Let's practice our Rails Ajax skills in a simple, isolated setting: let's generate 4 scaffolds and ajaxify them.

The starting point of this project is a vanilla app in which I generated our familiar movies, directors, actors, and characters as scaffolds; added sample data; and that's about it.

Your job is to take these raw scaffolds and practice Ajax on them. Here's a target to give you something to shoot for, but you can make the UI whatever you like. <table>s can be awkward to work with, so you might want to replace the scaffold-generated markup with something like (perhaps a Bootstrap card per record, for example).

Ask lots of questions about Ajax; this is the last major required skill you need to be solid on before you can 1) start taking on professional Rails projects, or 2) decide to delve into a new role: native app development.

Scaffolds

These are the commands that I ran so far:

rails generate scaffold director name bio:text dob:date image
rails generate scaffold movie title description:text duration:integer image year:integer director:references
rails generate scaffold actor name bio:text dob:date image
rails generate character name movie:references actor:references

Look at the previous commits in the repo for more details.

Suggested setup

  • Add any remaining direct association has_many/belongs_to that weren't automatically added by the scaffold generators. dependent: :destroy on has_many will be useful to preserve referential integrity for required foreign keys.
  • Add jQuery.
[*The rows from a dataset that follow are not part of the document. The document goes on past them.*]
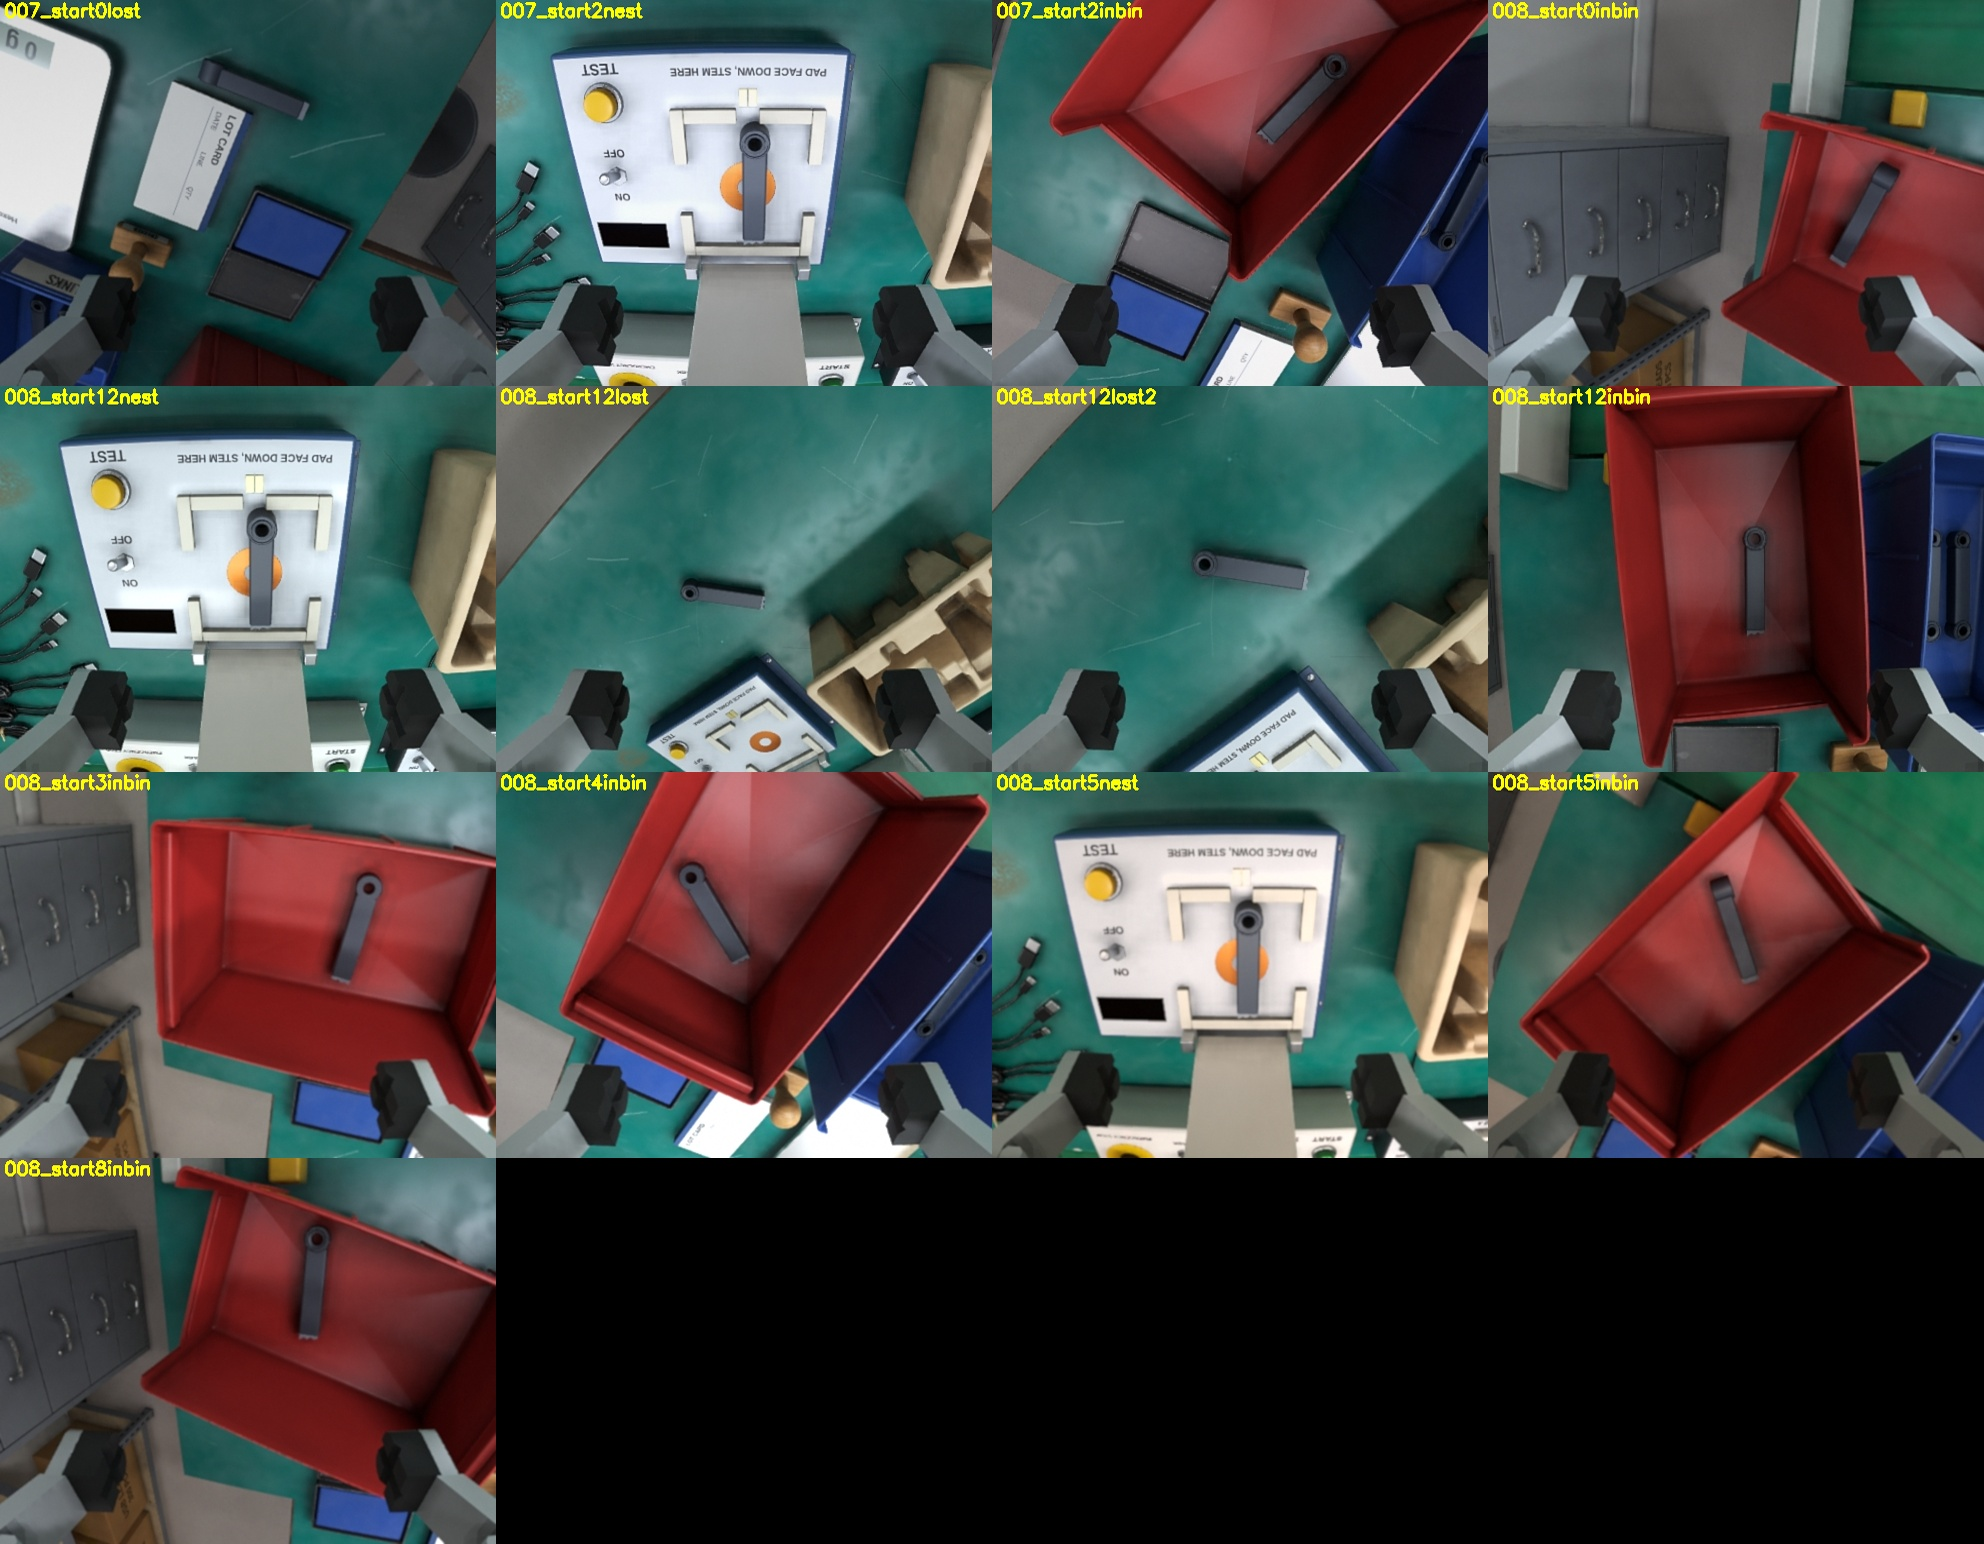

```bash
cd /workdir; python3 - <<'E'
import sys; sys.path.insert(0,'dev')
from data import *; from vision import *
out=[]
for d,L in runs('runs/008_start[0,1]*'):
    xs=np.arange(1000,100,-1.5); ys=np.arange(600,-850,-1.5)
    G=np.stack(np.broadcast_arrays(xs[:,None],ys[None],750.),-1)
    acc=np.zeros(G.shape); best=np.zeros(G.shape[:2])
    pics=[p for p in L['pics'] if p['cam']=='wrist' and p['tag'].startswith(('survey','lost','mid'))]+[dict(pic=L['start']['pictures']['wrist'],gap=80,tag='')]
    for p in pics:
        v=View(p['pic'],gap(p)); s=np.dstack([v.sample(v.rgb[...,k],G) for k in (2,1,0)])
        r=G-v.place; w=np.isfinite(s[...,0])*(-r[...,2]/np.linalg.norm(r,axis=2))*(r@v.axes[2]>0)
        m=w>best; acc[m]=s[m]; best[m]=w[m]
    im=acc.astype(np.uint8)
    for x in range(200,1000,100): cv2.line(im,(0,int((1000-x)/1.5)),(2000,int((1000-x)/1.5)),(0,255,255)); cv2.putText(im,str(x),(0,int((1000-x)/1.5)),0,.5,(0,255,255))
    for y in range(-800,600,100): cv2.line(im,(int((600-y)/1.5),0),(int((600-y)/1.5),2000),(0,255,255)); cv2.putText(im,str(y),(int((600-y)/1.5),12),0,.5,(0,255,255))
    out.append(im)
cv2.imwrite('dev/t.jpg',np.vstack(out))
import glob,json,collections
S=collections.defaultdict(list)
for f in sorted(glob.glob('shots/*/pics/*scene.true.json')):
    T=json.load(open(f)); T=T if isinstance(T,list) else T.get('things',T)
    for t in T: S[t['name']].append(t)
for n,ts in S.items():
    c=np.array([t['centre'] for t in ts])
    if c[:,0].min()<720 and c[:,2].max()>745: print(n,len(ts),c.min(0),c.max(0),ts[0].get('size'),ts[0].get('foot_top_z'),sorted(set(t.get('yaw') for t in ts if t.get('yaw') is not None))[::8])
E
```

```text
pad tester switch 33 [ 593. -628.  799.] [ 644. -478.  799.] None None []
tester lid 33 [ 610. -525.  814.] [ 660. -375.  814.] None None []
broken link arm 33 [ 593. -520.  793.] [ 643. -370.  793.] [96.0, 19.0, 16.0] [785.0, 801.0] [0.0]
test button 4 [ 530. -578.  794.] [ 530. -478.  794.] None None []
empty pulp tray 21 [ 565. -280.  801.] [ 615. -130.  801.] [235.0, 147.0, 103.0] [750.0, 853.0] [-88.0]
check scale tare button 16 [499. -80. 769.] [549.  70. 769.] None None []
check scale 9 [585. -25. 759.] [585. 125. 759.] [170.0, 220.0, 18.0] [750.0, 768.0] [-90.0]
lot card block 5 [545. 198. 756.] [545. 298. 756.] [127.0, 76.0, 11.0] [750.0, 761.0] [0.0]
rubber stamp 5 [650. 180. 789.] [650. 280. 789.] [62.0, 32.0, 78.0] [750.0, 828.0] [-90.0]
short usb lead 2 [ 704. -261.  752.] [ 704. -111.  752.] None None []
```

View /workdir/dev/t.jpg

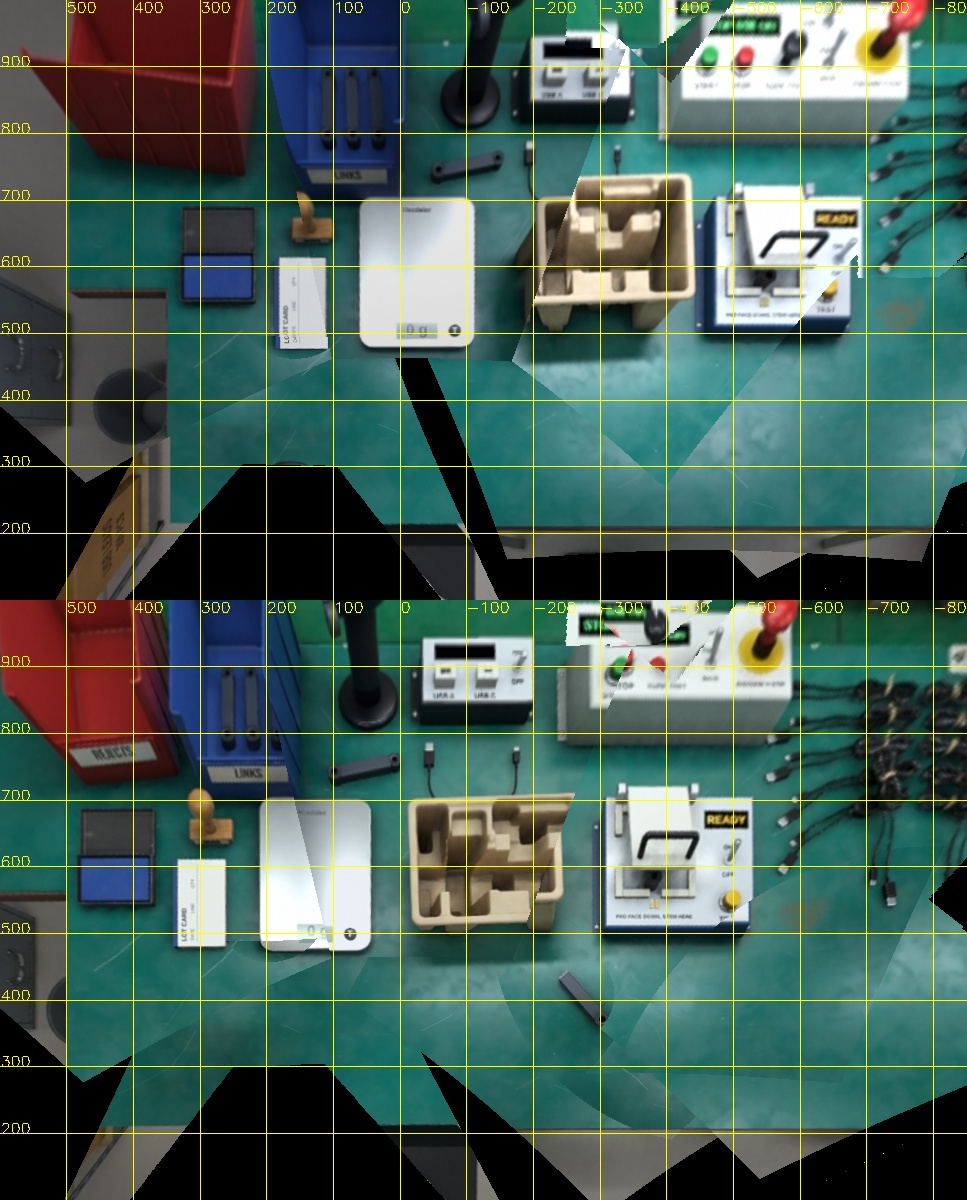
I usually use the minifed version from this CDN (or slim minified if I know I won't want things like Effects or $().ajax()).
  • jQuery trigger("reset") is useful for resetting all of the inputs in a form at once.

Next steps

Ajaxify each interaction; I started with movies#destroy, movies#create, movies#edit.

Advanced tips

To submit a form via Rails Ajax when a dropdown is changed:

  • In app/javascript/packs/application.js, change Line 6 from:

    import Rails from "@rails/ujs"

    To:

    import Rails, { $ } from "@rails/ujs"; global.Rails = Rails;
  • Now, on <select> elements, you can add an onchange="" attribute with a bit of JS in it:

    onchange="Rails.fire(this.form, 'submit')"

    This will cause the form to be submitted via Rails UJS as soon as the user changes the value in the <select>.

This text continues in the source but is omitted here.